Tobacco through a different lens

Opinion:  It’s been more than twenty years ago, but I remember it like it was yesterday. I had been in medical practice in Tulsa for about ten years and my mother and sister decided to tour China – one of their bucket list excursions. I had gone home to Bartlesville to visit my father left behind to mind the homestead and we were sitting, chatting in our den. He got out of his chair, walked up to where I was sitting and, lifting his chin, pointed to a lump on his neck.

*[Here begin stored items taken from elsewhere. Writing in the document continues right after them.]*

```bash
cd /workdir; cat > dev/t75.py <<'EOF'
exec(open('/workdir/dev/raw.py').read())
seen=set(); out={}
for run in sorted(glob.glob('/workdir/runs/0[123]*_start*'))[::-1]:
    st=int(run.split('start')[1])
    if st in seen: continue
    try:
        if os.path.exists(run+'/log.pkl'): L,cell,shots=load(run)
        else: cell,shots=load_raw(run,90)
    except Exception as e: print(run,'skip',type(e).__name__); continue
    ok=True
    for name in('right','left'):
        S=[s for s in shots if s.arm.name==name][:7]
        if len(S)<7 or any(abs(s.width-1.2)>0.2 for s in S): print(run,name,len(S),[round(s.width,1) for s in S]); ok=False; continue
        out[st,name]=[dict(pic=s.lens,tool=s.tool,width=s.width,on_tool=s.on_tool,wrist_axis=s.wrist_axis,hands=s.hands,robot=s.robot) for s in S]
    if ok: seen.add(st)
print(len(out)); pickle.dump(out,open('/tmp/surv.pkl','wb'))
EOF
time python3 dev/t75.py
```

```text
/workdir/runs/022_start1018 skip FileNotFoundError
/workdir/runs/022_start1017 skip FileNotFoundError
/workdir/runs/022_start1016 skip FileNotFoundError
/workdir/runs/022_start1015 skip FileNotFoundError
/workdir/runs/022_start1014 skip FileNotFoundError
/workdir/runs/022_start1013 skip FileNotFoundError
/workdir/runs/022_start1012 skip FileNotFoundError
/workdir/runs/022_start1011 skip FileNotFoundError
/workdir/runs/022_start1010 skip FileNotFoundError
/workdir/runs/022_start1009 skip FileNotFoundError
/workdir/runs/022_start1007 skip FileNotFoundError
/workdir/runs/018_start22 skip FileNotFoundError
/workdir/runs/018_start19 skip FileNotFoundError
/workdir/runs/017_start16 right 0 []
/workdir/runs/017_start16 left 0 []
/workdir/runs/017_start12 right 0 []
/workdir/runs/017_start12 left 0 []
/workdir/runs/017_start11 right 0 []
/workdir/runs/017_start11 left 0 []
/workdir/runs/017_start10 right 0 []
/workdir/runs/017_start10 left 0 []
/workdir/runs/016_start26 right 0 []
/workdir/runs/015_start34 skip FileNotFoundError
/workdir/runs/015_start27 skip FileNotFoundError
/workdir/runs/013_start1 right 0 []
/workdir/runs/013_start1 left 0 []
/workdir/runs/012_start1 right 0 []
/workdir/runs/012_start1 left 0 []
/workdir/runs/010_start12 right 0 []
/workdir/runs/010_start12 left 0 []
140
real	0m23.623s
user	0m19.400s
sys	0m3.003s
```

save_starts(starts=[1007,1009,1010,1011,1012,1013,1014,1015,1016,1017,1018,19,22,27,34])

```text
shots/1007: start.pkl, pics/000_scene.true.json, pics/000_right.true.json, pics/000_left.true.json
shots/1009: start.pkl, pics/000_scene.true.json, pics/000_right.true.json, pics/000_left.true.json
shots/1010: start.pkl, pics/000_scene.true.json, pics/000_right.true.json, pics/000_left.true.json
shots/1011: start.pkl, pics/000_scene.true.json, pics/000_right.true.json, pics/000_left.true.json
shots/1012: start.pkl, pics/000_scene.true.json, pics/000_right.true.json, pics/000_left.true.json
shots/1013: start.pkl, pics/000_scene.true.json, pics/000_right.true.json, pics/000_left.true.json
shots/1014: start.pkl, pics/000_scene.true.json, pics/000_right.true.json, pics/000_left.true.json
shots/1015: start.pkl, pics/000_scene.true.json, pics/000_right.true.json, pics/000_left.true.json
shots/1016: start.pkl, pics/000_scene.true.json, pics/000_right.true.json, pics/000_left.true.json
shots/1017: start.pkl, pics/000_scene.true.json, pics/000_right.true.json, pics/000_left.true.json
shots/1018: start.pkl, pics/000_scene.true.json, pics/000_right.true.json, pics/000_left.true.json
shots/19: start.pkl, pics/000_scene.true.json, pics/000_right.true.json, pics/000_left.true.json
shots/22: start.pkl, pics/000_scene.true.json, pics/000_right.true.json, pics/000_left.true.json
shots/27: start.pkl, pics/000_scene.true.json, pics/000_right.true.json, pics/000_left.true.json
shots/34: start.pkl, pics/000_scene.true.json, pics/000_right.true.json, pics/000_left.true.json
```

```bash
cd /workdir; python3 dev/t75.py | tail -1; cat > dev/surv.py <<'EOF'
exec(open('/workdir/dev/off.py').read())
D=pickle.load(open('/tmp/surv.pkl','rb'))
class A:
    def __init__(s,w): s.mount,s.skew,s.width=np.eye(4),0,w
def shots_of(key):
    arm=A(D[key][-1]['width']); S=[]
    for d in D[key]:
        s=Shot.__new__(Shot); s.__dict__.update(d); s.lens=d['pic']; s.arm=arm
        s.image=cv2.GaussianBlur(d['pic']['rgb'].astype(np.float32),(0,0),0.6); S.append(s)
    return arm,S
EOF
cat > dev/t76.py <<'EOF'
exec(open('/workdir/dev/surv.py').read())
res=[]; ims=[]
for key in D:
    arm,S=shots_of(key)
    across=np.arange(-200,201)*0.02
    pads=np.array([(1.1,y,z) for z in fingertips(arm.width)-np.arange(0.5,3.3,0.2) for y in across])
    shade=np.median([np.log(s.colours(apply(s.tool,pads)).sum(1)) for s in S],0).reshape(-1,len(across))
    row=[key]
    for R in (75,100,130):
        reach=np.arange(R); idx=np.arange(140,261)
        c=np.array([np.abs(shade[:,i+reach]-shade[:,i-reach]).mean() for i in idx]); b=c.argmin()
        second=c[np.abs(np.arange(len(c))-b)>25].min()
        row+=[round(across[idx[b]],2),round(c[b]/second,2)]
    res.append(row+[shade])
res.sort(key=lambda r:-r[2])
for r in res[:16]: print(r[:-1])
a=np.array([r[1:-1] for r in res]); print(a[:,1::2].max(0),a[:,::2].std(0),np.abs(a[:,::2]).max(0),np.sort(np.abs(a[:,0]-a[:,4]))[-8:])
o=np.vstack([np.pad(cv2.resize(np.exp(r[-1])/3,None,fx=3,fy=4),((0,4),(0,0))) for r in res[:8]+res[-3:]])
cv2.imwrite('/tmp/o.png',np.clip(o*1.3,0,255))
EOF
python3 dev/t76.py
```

“What do you think this is?” Before I touched it, I knew, but I reached out and pressed against the hard lump just under his chin.

“I’m not sure,” I lied, trying to deny the truth of my senses and training. “I think you should go see your doctor and get some antibiotics. If that doesn’t help, you may need to get a biopsy.” When I saw the lump, when I pressed on the hard and fixed nodule, I knew it was cancer.

My dad had smoked as long as I had been aware and that, along with his moderate alcohol intake, was a perfect set up for a tobacco-linked cancer. He was luckier than most – he lived more than five years after his diagnosis and didn’t face any major surgery, just some specialized radiation therapy – but in the end, he painfully succumbed to his tobacco-related throat cancer after six months on tube feedings on hospice.

Tobacco is a killer. One of every five deaths in the U.S.is at least partially attributable to tobacco use. It is one of the leading causes of preventable death in the world today. But tobacco is also highly addictive – about as much so as crack cocaine – so it is a difficult habit to break. We have made it easy to become addicted – we provide it over the counter without a prescription and at low cost, making it a perfect set-up for almost anyone to become addicted.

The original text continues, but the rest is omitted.